Researchers integrate Openflow with path computation to improve network navigation

What do software defined networking (SDN) and services like Google Maps have in common? Ramon Casellas, a research associate at the Catalonia Technological Center of Telecommunications (CTTC) near Barcelona, will answer this question when he describes the system developed by his team and colleagues at KDDI R&D Labs in Japan at the Optical Fiber Communication Conference and Exposition/National Fiber Optic Engineers Conference (OFC/NFOEC) March 17-21 in Anaheim, CA.

What do software defined networking (SDN) and services like Google Maps have in common? Ramon Casellas, a research associate at the Catalonia Technological Center of Telecommunications (CTTC) near Barcelona, will answer this question when he describes the system developed by his team and colleagues at KDDI R&D Labs in Japan at the Optical Fiber Communication Conference and Exposition/National Fiber Optic Engineers Conference (OFC/NFOEC) March 17-21 in Anaheim, CA.

The research represents one of many OFC/NFOEC talks on future network capabilities made possible by SDN, expected to be a popular topic at this year’s event.

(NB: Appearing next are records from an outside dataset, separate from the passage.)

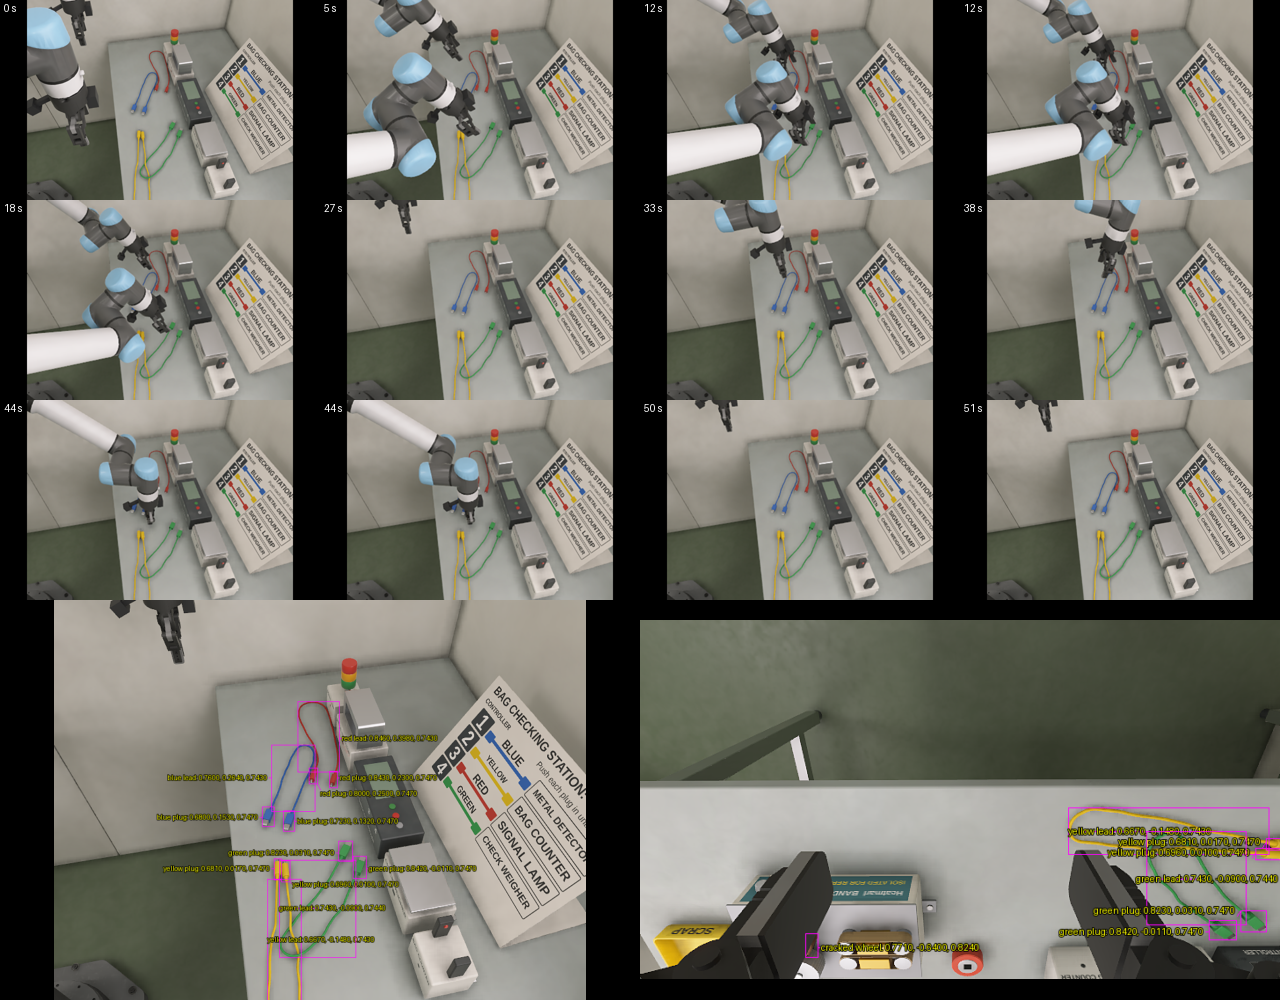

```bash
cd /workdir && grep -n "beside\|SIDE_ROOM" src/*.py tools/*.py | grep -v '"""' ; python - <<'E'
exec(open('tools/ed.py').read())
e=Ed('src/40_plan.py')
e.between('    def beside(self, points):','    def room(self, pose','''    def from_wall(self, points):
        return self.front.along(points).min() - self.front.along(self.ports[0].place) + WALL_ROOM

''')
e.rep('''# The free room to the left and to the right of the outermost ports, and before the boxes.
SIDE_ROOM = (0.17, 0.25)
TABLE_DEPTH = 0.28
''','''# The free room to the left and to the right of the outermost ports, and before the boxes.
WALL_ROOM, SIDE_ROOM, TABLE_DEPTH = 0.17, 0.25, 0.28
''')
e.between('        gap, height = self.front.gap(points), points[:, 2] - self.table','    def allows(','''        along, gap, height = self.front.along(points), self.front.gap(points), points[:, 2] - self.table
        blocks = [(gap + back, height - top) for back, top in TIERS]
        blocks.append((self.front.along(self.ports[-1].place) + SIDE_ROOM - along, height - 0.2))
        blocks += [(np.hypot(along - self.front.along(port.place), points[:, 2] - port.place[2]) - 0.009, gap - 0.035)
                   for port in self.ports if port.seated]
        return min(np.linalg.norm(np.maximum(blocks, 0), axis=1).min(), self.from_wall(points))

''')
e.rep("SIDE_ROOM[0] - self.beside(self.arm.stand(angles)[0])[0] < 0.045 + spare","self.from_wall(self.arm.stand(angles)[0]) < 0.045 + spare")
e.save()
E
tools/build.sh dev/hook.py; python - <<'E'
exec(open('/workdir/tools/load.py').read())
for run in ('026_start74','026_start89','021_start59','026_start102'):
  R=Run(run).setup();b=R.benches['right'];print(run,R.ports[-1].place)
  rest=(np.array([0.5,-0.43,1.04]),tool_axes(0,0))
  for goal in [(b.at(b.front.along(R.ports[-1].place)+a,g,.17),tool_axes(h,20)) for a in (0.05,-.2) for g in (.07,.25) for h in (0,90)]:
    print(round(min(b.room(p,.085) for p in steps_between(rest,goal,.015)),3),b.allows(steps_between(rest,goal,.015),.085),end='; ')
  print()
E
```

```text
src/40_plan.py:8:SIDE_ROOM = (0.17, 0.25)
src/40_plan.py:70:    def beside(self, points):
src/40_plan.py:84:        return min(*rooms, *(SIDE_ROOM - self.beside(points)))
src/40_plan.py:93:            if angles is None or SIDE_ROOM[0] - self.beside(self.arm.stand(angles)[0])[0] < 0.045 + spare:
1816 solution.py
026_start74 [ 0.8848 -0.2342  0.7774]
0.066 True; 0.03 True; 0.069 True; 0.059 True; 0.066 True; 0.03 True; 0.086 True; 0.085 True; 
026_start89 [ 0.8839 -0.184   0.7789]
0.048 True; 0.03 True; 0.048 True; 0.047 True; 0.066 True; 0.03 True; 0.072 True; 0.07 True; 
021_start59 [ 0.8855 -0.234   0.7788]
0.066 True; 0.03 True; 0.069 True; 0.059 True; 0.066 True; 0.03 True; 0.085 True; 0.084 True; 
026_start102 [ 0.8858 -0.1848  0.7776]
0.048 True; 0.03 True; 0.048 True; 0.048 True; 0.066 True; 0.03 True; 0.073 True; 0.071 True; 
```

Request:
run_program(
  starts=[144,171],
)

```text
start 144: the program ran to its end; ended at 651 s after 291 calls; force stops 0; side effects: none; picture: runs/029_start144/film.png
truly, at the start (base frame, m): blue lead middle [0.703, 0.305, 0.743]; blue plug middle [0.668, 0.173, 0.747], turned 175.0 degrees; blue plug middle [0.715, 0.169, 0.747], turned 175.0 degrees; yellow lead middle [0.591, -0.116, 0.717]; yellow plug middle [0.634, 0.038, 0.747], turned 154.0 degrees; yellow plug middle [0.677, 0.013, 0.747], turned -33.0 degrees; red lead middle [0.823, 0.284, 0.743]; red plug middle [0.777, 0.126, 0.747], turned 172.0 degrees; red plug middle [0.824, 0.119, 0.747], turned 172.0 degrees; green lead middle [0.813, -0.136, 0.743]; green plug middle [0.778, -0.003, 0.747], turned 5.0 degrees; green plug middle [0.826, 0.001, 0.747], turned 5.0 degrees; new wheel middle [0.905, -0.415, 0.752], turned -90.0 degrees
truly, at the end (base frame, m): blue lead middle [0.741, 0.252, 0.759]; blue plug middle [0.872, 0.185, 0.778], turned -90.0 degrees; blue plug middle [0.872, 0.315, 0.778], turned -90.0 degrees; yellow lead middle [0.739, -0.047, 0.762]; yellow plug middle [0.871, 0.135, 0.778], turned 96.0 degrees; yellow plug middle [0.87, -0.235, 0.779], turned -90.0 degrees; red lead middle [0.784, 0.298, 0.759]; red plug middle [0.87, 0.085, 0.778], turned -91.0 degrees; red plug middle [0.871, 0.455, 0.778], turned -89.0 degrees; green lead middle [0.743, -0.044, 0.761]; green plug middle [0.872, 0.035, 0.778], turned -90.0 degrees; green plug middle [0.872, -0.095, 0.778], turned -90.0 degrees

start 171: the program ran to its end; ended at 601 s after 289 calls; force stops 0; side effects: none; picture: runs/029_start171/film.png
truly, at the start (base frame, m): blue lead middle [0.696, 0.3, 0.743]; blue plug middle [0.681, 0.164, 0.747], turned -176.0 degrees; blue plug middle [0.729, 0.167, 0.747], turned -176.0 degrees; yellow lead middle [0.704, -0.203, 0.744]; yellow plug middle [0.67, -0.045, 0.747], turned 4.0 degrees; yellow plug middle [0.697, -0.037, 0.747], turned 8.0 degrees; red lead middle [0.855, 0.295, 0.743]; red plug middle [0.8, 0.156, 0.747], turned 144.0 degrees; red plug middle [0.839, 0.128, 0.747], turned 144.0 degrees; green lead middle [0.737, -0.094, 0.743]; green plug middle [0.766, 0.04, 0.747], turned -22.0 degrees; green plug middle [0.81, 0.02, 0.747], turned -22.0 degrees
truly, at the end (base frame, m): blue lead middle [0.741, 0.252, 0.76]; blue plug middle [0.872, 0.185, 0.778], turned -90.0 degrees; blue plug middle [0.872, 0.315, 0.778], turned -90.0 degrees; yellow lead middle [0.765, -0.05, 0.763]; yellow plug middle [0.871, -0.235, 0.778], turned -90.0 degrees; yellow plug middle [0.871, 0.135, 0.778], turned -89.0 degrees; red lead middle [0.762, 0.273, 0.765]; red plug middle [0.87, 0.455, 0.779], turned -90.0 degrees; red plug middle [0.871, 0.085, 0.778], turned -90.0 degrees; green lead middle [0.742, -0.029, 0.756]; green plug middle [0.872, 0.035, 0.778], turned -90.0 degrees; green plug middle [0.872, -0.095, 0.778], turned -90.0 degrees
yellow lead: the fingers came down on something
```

The use of SDN concepts for controlling optical networks is under study within the Open Networking Foundation and in the labs of optical communications technology vendors (see, for example, "Infinera, ESnet demo Transport SDN via Open Transport Switch").

Services like Google maps use algorithms to determine the fastest route from point A to point B, even factoring in real-time traffic information to redirect you if, for example, a parade is blocking part of your route. Now, researchers from Spain and Japan have achieved this kind of traffic control for the connections in fiber-optic networks. The flexible-grid system can even redirect the traffic-congesting parade to another street (by re-arranging one or more existing connections), so you (a single new connection) wouldn’t have to go out of your way to avoid gridlock.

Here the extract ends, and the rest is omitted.